J’ai l’impression que le chauffeur de notre Uber n’avance pas. Le type doit avoir plus de soixante-dix ans, les cheveux blancs, une franche bonhomie qui transpire de tout son être et qui nous a juste dit un simple “oui” quand on lui a dit de se dépêcher de nous amener à l’hôpital. Mais il n’en fait clairement que selon son bon vouloir car il s’arrête consciencieusement à tous les stops, regarde bien à chaque fois. Au moins, c’est sûr, on ne va pas rejoindre Sarah aux urgences en ambulance !

— On ne peut pas aller plus vite, là ? Ma fille est aux urgences entre la vie et la mort ! s’agace Vic à mes côtés.

— Je fais ce que je peux, Madame, mais la loi, c’est la loi.

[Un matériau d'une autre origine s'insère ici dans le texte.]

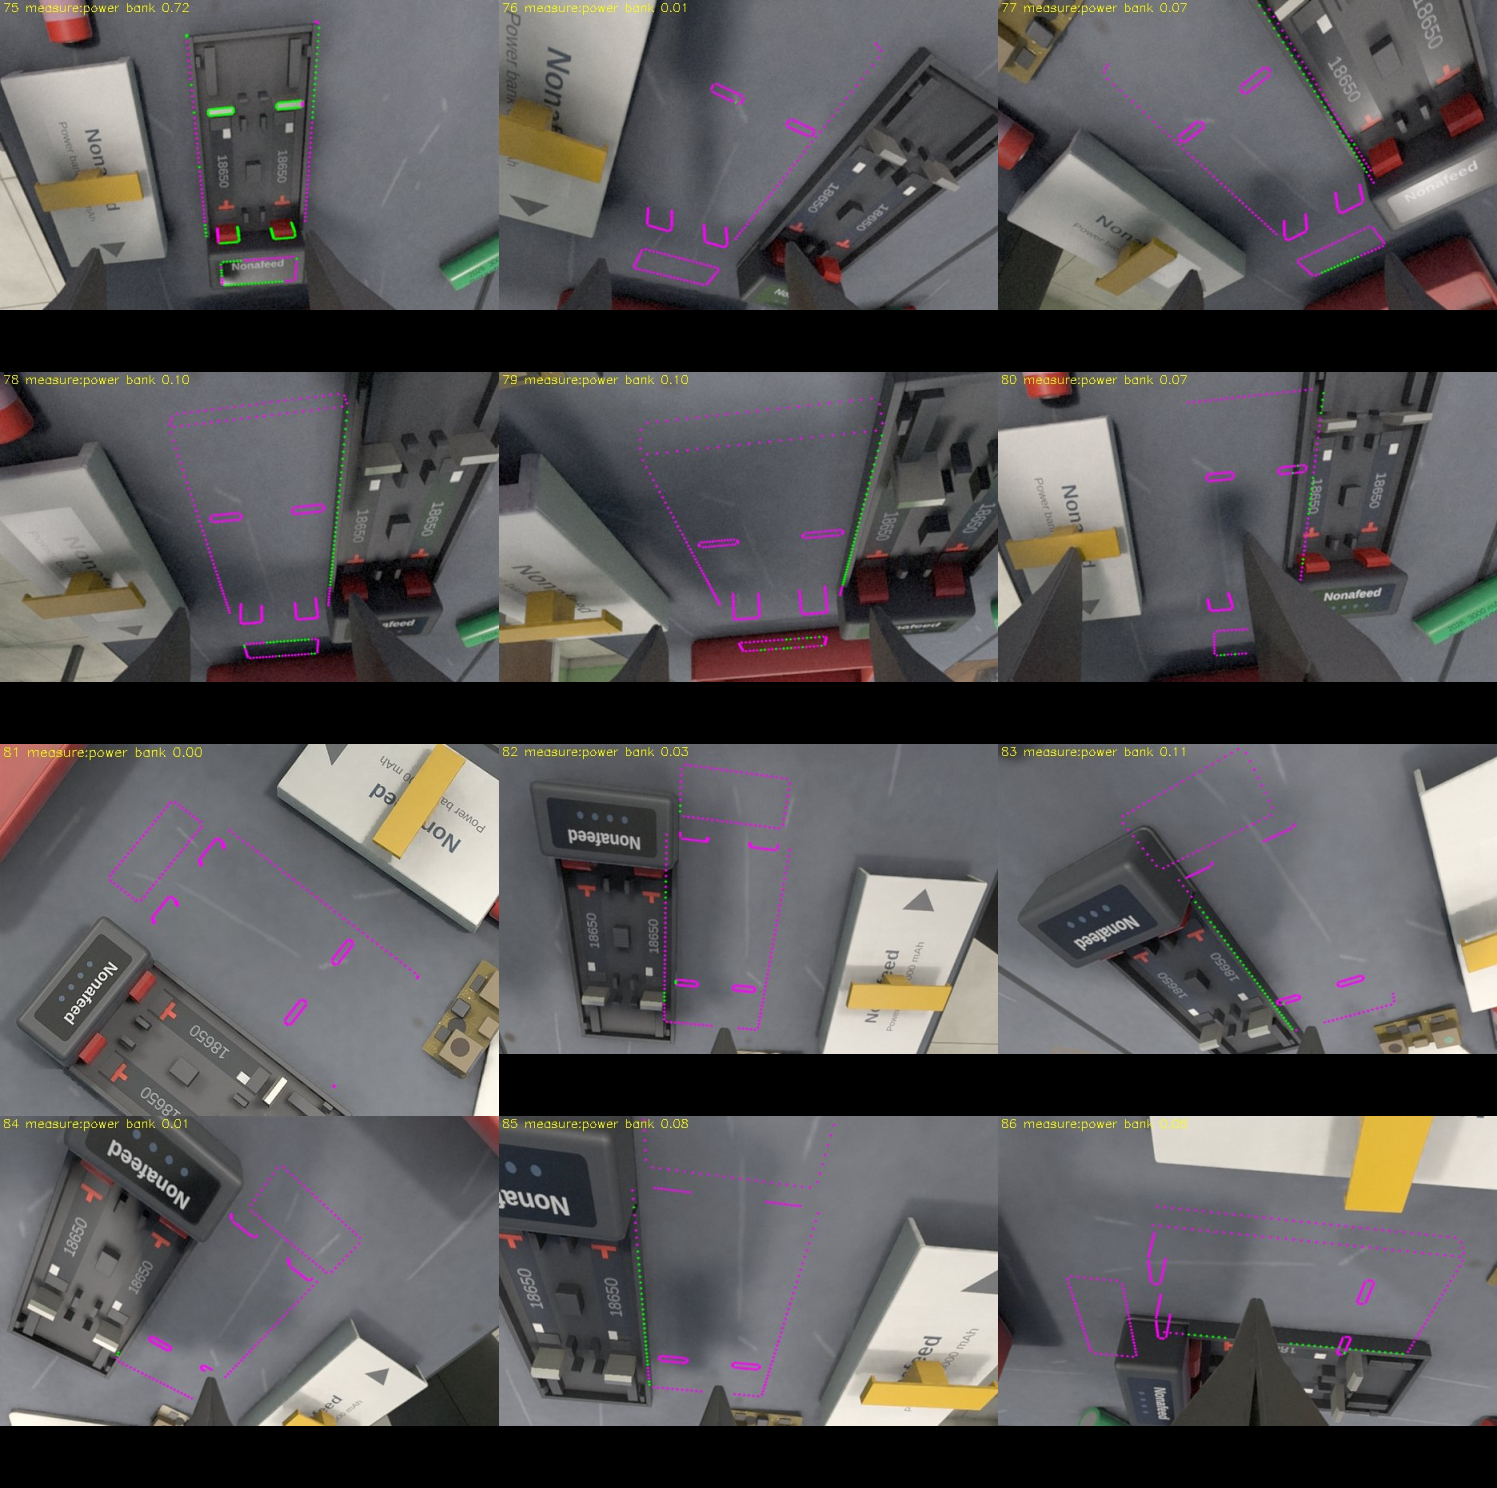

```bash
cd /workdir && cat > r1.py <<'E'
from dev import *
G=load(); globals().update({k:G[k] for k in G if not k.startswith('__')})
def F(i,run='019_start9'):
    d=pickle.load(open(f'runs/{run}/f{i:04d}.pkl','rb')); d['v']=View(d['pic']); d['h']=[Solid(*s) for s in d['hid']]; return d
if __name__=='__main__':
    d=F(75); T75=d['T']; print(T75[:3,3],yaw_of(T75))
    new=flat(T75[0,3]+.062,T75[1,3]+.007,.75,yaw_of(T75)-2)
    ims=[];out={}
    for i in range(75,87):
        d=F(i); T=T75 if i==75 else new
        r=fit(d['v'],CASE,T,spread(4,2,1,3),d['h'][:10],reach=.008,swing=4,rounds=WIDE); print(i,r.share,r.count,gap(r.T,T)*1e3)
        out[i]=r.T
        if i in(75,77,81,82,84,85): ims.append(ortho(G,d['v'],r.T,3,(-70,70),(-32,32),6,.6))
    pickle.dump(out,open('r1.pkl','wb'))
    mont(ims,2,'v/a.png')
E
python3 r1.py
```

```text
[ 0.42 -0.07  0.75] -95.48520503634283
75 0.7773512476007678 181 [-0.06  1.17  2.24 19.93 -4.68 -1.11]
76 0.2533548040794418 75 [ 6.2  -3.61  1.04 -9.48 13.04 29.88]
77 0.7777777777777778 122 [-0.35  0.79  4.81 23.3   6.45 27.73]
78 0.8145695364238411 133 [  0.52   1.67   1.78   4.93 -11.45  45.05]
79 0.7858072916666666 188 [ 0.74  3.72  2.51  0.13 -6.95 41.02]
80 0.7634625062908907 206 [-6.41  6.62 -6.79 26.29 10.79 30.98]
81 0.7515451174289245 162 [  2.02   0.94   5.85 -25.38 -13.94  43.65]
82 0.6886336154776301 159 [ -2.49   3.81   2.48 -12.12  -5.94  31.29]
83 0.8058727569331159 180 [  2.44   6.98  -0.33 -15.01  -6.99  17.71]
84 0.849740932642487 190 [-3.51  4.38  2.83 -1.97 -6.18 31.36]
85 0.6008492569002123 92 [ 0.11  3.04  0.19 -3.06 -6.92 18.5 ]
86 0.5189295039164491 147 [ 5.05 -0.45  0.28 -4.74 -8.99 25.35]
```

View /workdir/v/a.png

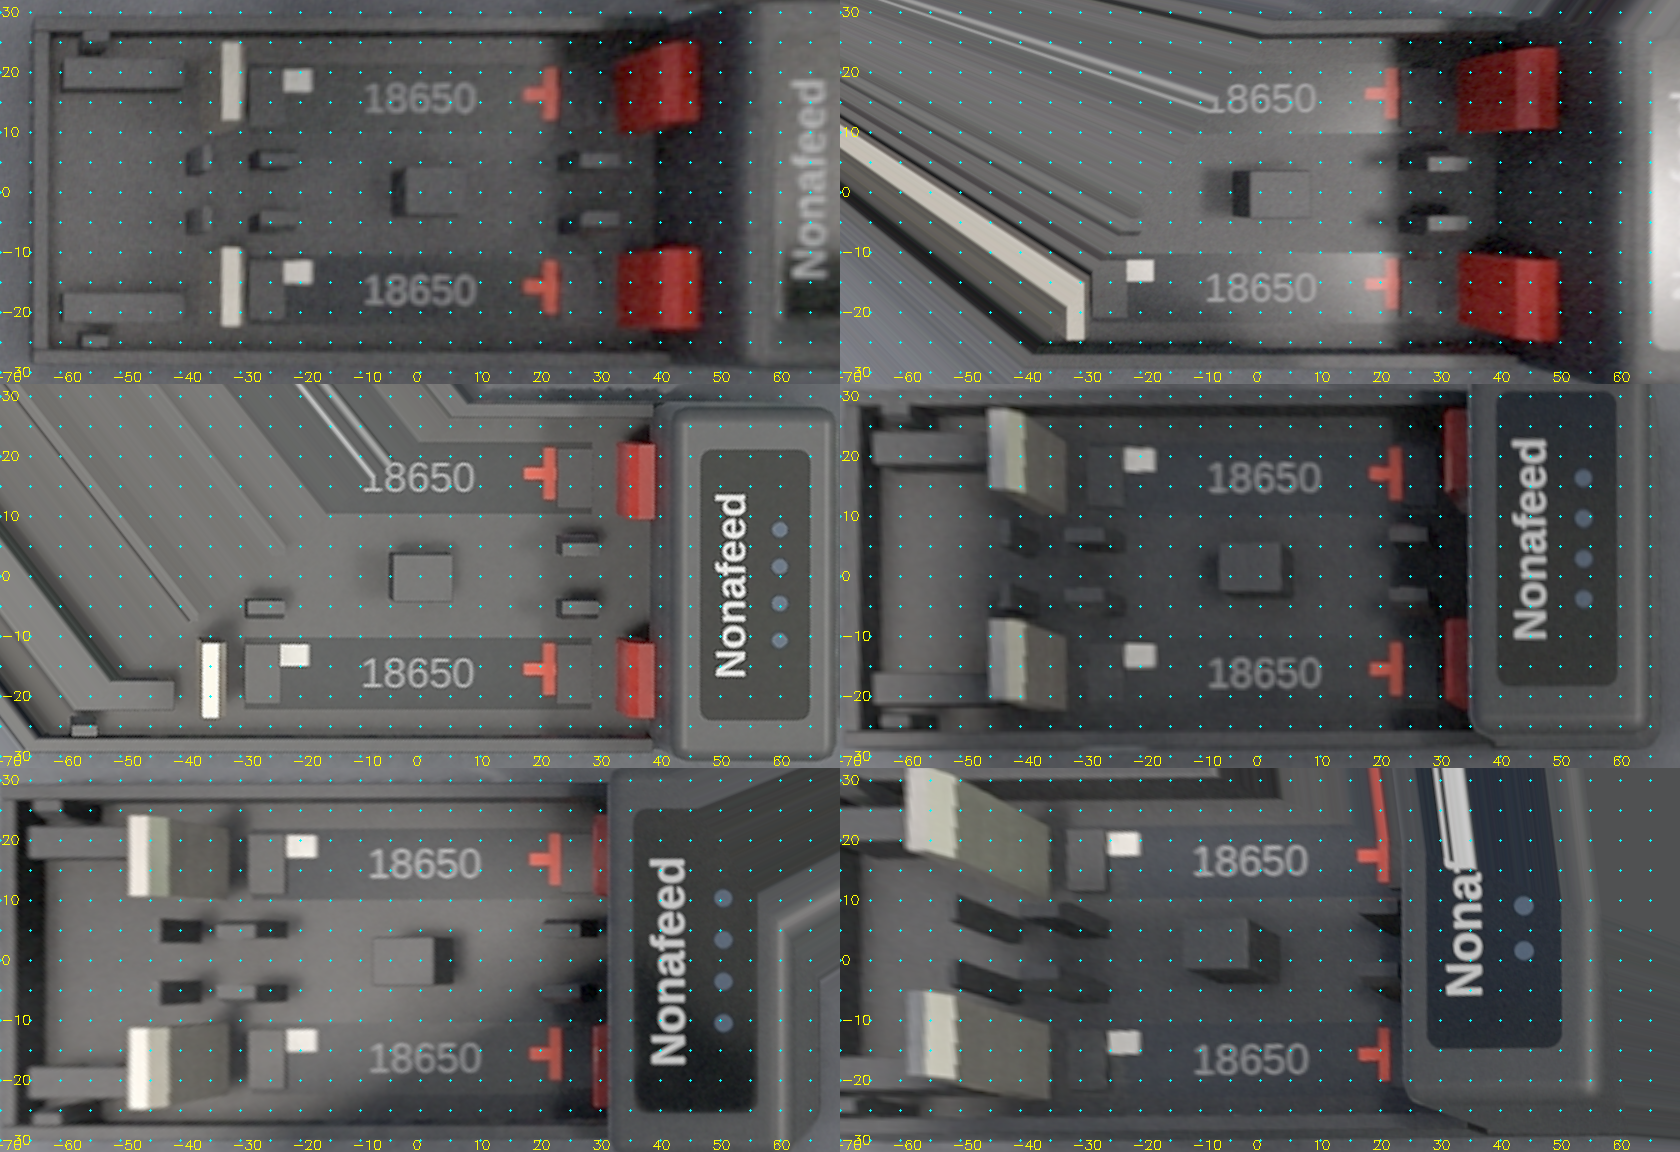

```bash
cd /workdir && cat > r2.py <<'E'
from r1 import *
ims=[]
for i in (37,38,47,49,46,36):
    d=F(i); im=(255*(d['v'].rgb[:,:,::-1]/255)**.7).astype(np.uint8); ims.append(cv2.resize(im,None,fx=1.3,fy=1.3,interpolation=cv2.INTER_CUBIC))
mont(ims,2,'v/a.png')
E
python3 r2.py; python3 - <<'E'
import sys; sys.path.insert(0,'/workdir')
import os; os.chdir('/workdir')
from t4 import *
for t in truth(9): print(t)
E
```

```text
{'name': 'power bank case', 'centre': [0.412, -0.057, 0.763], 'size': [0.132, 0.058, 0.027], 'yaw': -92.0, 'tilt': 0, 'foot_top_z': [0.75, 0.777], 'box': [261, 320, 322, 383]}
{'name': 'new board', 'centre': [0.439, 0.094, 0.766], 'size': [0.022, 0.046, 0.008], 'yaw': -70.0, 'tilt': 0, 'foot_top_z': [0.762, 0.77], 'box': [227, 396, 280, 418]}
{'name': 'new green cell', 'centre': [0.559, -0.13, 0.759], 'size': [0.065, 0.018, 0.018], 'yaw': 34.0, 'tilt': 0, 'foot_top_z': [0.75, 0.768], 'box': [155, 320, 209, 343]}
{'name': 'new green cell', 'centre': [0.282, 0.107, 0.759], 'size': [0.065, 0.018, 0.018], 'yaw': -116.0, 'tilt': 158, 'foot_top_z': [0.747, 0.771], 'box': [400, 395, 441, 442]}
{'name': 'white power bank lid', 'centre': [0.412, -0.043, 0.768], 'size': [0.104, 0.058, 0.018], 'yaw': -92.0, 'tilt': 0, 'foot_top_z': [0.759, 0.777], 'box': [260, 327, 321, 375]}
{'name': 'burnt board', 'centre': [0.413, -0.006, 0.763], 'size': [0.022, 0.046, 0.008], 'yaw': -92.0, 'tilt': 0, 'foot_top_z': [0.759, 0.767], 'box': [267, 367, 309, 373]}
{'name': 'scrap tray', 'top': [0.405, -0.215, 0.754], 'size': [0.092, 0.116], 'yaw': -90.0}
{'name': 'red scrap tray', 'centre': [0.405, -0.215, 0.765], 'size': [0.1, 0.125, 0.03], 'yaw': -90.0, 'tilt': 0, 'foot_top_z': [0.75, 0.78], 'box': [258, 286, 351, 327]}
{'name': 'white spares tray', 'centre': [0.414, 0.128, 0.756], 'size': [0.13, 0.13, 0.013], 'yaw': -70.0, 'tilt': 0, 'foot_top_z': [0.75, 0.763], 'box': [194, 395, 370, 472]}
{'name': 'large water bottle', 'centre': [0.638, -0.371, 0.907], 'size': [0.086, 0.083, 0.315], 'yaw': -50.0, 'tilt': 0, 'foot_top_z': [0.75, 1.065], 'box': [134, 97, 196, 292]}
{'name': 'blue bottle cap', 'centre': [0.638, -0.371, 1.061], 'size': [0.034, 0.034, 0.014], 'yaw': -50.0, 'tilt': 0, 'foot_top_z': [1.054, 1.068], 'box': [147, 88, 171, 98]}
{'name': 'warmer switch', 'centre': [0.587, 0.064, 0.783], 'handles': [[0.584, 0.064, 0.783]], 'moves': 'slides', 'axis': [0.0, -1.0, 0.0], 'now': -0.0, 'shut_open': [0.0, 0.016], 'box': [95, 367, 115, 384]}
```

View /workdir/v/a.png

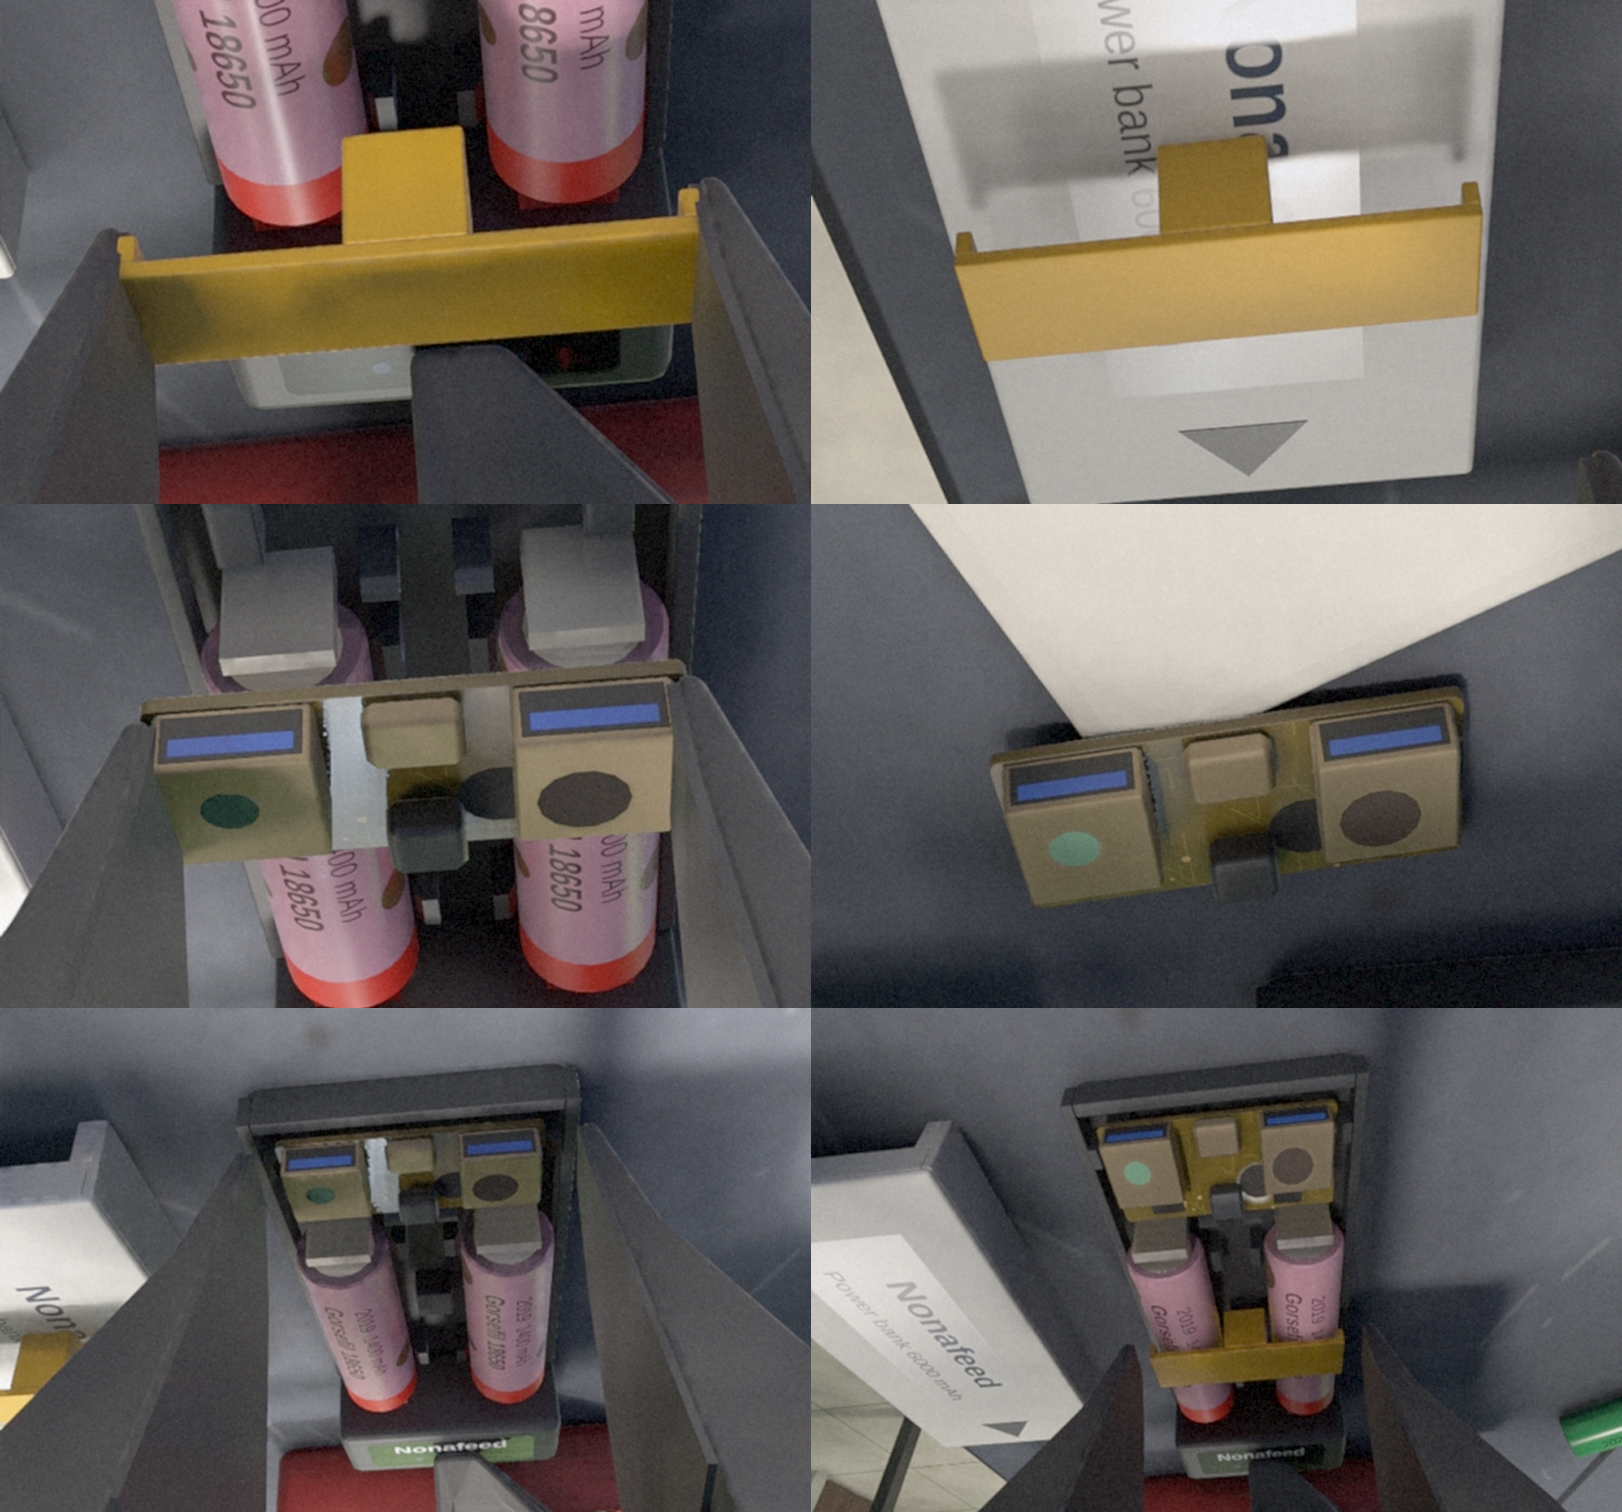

— Si tu n’accélères pas, Papy, je te promets de te laisser une telle évaluation sur l’appli que plus personne ne fera appel à toi. Alors appuie sur le champignon !

Cette remarque a l’air de le faire réagir un peu et il fait mine d’aller légèrement plus vite. Au moins, on roule à la limite de vitesse jusqu’à l’hôpital où il nous laisse non sans nous avoir fait une dernière remontrance.

— C’est à cause de personnes comme vous que les gens honnêtes perdent leur permis et leur travail. Vous devriez le passer, le permis, et vous débrouiller par vos propres moyens, gronde-t-il.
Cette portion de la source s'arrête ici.